Many of us will know how infuriating it is to engage with an atheist who has already defined God out of the equation through assumptions like these.  There is, perhaps, only one thing more infuriating.  That is the Christian who shares the atheist's assumptions but protests loudly: "No, seriously guys, God is really at work because... let me tell you about this other realm where freaky stuff happens." At that point the Christian is only confirming the Enlightenment worldview.

I suggest we should frame things more like this:

It's the old creation that is, in some sense, less real than the new.  It is subject to futility and plunging down into death.  There is an arrow here - there is a direction - but under Adam, that direction is downwards.

Overall however there is progress because the second Adam has come.  And He brings new creation.  The reality of this in-breaking kingdom holds true in Christ Himself and spiritually we belong to that new reality, even as we wait in this passing age.

But let's ask:  What does it look like for God to show up?

Well God is at work in the Old Creation and intimately so, it's just that Old Creation goes from life to death.   This is God's alien work, but His work nonetheless.  Overall though His proper work is the renewal of all things under the feet of Christ (from death to life).  Therefore the signs of His coming kingdom are restoration and recreation.
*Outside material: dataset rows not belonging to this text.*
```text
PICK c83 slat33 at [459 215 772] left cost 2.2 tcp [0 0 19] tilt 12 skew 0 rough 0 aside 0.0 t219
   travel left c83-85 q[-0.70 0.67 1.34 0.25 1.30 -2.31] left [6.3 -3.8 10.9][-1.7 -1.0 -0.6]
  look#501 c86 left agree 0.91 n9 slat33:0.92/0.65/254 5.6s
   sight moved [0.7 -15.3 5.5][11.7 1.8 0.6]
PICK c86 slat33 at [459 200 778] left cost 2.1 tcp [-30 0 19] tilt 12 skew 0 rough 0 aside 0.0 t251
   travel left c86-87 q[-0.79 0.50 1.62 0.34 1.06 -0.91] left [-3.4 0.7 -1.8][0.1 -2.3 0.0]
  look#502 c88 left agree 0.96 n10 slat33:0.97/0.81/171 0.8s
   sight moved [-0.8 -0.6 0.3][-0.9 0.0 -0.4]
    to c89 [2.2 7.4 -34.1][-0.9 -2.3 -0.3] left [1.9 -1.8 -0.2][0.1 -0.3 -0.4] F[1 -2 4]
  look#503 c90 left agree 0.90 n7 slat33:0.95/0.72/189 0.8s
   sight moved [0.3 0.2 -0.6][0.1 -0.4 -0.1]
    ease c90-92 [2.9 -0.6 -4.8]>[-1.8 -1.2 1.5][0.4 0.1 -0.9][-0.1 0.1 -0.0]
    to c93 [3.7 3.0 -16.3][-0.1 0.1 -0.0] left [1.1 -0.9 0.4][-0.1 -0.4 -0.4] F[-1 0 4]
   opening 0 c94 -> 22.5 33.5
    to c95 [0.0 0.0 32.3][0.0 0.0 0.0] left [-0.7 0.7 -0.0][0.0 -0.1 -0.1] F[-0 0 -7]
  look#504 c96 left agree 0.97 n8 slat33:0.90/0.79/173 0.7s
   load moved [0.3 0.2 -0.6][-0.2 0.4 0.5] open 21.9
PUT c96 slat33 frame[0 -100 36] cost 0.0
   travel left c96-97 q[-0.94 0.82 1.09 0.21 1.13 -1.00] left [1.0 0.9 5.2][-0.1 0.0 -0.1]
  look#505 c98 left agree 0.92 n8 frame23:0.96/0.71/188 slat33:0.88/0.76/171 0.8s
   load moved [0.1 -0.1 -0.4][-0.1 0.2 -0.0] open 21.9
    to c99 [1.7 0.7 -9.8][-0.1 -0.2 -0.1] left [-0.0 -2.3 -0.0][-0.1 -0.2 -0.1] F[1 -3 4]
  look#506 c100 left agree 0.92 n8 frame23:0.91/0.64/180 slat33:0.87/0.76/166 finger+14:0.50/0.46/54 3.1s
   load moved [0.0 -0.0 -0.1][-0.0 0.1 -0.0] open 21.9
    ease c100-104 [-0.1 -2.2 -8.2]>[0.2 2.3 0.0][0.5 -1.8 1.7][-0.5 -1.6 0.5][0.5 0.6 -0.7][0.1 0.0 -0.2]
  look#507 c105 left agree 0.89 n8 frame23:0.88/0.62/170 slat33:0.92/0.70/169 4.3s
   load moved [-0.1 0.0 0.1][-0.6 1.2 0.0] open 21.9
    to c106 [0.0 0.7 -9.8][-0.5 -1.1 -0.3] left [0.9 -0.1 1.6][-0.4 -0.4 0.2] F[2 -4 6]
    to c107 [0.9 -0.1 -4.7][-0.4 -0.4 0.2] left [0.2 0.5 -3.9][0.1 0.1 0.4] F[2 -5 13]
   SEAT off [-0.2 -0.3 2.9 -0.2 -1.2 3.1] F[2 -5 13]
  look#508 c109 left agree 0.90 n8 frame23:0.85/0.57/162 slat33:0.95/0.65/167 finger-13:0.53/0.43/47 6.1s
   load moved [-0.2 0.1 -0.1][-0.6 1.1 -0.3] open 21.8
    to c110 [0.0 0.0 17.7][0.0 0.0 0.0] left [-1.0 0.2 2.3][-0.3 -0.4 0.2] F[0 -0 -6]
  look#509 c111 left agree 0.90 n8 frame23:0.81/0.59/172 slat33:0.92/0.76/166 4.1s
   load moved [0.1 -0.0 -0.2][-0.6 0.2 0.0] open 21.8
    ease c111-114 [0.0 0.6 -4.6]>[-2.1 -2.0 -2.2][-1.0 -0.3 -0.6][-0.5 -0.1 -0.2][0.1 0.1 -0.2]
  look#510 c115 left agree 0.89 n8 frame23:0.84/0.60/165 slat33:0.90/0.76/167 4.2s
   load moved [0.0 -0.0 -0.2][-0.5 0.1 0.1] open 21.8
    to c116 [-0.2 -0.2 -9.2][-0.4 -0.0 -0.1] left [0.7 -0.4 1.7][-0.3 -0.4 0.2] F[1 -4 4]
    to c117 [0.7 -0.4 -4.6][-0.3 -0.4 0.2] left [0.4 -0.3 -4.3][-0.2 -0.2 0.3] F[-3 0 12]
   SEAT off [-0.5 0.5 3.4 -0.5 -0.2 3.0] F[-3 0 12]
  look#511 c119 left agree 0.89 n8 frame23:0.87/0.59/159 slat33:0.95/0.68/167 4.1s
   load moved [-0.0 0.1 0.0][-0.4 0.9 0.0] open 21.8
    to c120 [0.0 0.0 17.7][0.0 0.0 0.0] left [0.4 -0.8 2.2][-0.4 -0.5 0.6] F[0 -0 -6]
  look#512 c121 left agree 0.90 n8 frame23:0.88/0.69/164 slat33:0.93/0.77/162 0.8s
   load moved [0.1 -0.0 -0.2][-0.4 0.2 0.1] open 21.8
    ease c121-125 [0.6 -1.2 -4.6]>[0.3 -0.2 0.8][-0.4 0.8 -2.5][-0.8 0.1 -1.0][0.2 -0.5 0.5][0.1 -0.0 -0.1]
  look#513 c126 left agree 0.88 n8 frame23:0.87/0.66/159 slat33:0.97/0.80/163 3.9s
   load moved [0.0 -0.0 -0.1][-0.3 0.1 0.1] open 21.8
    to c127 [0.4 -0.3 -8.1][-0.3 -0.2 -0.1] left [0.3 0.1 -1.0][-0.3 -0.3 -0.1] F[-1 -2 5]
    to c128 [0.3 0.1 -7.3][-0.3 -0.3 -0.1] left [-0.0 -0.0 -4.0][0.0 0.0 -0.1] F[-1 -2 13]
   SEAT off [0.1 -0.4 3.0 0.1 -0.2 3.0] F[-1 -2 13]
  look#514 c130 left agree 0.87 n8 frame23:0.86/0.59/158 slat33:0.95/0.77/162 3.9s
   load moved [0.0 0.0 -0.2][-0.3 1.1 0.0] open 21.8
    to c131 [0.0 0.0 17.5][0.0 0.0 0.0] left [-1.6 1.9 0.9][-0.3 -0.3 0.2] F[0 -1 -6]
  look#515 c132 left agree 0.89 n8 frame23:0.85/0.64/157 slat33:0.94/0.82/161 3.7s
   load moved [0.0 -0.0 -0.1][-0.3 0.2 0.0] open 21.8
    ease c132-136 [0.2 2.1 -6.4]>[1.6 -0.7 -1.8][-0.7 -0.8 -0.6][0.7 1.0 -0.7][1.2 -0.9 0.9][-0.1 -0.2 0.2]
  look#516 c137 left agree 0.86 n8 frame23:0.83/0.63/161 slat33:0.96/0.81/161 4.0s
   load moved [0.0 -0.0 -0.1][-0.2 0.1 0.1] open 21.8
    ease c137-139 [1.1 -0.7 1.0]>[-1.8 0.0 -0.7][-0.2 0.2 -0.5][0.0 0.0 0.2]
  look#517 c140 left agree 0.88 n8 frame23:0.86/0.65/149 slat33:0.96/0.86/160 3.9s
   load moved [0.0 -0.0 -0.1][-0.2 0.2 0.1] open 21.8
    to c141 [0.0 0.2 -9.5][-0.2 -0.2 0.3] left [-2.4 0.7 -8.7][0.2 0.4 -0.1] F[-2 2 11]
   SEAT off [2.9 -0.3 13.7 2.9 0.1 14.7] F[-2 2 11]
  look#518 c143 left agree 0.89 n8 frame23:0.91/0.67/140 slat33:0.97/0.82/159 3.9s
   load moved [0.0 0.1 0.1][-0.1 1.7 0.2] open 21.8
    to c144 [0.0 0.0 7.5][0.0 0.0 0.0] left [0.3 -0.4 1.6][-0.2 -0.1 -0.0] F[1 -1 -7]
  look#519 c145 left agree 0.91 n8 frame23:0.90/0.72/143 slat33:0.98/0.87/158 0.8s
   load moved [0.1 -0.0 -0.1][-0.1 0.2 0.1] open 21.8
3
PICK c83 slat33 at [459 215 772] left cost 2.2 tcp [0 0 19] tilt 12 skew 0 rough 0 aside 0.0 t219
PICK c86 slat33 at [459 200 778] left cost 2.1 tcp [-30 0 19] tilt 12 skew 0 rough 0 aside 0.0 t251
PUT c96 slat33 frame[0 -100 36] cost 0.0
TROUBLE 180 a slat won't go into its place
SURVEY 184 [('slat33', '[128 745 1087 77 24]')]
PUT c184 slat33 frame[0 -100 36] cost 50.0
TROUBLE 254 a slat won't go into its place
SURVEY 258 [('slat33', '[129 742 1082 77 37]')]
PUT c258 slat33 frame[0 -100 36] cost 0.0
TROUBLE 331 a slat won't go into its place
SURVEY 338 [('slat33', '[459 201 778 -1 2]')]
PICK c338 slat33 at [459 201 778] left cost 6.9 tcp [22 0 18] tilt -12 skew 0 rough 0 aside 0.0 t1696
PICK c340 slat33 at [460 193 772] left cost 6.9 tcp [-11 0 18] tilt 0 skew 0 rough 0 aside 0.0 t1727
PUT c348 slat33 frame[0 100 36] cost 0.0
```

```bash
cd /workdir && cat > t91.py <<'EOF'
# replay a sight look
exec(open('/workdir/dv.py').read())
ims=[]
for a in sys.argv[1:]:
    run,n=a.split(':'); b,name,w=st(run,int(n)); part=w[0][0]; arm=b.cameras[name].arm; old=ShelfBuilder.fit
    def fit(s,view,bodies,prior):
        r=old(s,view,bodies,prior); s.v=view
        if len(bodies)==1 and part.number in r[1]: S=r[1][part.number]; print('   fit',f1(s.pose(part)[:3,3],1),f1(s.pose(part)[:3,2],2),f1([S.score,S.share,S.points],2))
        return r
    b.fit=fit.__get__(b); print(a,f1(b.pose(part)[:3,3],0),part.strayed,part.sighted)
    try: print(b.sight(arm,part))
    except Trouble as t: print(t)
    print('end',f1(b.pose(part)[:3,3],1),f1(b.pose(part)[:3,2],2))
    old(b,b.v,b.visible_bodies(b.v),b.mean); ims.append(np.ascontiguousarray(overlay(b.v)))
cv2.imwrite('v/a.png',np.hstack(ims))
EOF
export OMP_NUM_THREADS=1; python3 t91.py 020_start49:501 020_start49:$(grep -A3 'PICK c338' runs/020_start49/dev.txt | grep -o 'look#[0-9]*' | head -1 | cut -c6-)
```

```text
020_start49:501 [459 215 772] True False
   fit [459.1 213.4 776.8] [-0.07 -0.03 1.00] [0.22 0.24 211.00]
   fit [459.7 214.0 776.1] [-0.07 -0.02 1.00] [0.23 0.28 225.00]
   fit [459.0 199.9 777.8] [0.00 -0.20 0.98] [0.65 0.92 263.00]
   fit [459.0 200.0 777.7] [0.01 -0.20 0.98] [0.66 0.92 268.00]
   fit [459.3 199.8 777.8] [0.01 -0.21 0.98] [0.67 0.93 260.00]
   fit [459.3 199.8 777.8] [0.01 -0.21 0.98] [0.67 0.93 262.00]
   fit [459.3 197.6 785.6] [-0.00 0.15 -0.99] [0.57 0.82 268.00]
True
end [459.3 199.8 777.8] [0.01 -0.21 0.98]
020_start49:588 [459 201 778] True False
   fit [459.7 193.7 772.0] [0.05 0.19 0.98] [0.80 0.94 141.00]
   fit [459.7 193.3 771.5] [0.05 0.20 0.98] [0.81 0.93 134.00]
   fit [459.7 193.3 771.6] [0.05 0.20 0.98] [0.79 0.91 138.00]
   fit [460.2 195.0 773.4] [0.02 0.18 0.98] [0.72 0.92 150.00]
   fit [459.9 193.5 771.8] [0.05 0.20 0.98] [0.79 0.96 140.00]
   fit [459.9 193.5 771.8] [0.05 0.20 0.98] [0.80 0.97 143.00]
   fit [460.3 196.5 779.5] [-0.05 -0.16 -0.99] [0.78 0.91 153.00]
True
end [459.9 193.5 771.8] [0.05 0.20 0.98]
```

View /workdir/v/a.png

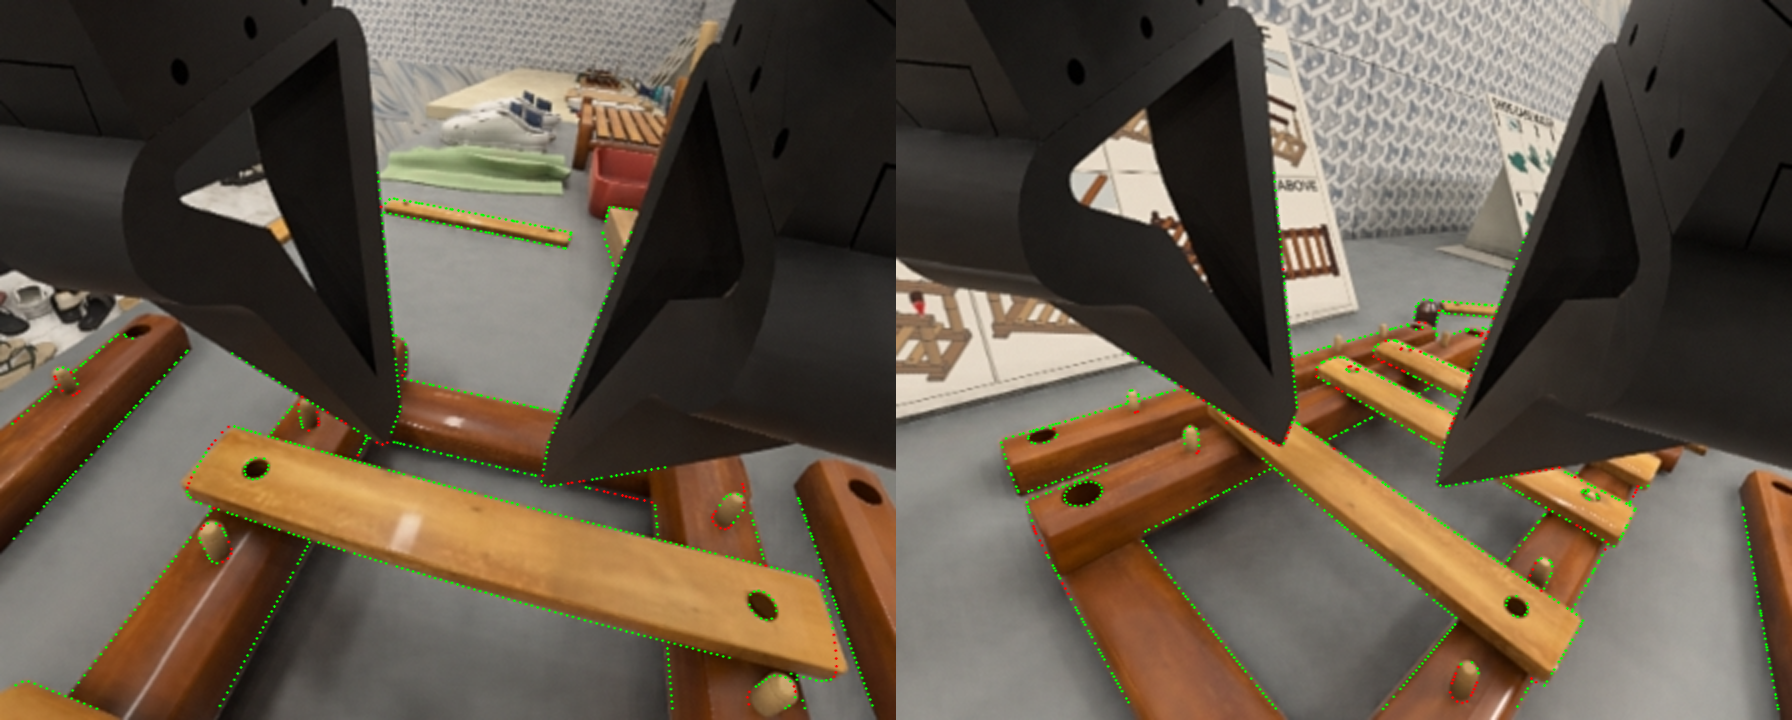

Freaky is not so much the point. New life is.

I have friends who appreciate my emphasis on "the word" but wish I would equally emphasize the work of the Spirit. I long more and more to be a man of the Spirit but sometimes I fear that phrase is coming from a Diagram 1 view of the world, rather than Diagram 2. Sometimes people speak of word and Spirit as parallel to 'nature' and 'supernature.' So then word ministry is a vital foundation but then, in a discrete mode of operation, God also needs to show up."Nature" equals the ordinary operations of church - church structures, preaching, band practice.  But when God shows up the Spirit, almost by definition, works outside of structures. Regularity and order are fine. But Spirit equals spontaneous and sporadic.

What would it look like to see the work of the Spirit in the context of Diagram 2?  Here word and Spirit are not two spheres of activity (one being "natural" and the other "supernatural"). Word-and-Spirit is the way the gospel of Christ is proclaimed. And in that context we see new life.  Through the gospel, the Spirit spotlights Christ.  He opens hearts to Jesus.  He draws believers to their Lord and to each other.  He empowers the church to live in love.  And yes He heals today, of course He does. But the healing is not the point where God shows up.  Both the word of the Kingdom and the signs of the kingdom (which include all kinds of new life) are the work of the Spirit.

My two cents.

2 thoughts on “Not Nature and Super-Nature – Old Creation and New Creation

  1. Howard Nowlan

    God's redemptive work, noted Gerhard Forde, does not save nature by raising it to some higher level, but by allowing to be, once again, what it was made to be in the beginning, so grace places us back amidst creation and releases within that creation the powers and goodness that were lost through our fall, thus it is in the supper and proclaiming Christ that we truly gain a foretaste of God's intent - our 'spiritual' fellowship is never detached from such means as the spoken word or water, bread and wine - these are the very gifts God chooses to marry heaven and earth by marrying us to the person and work of His Son, whom He has brought down into flesh, to reconcile the world.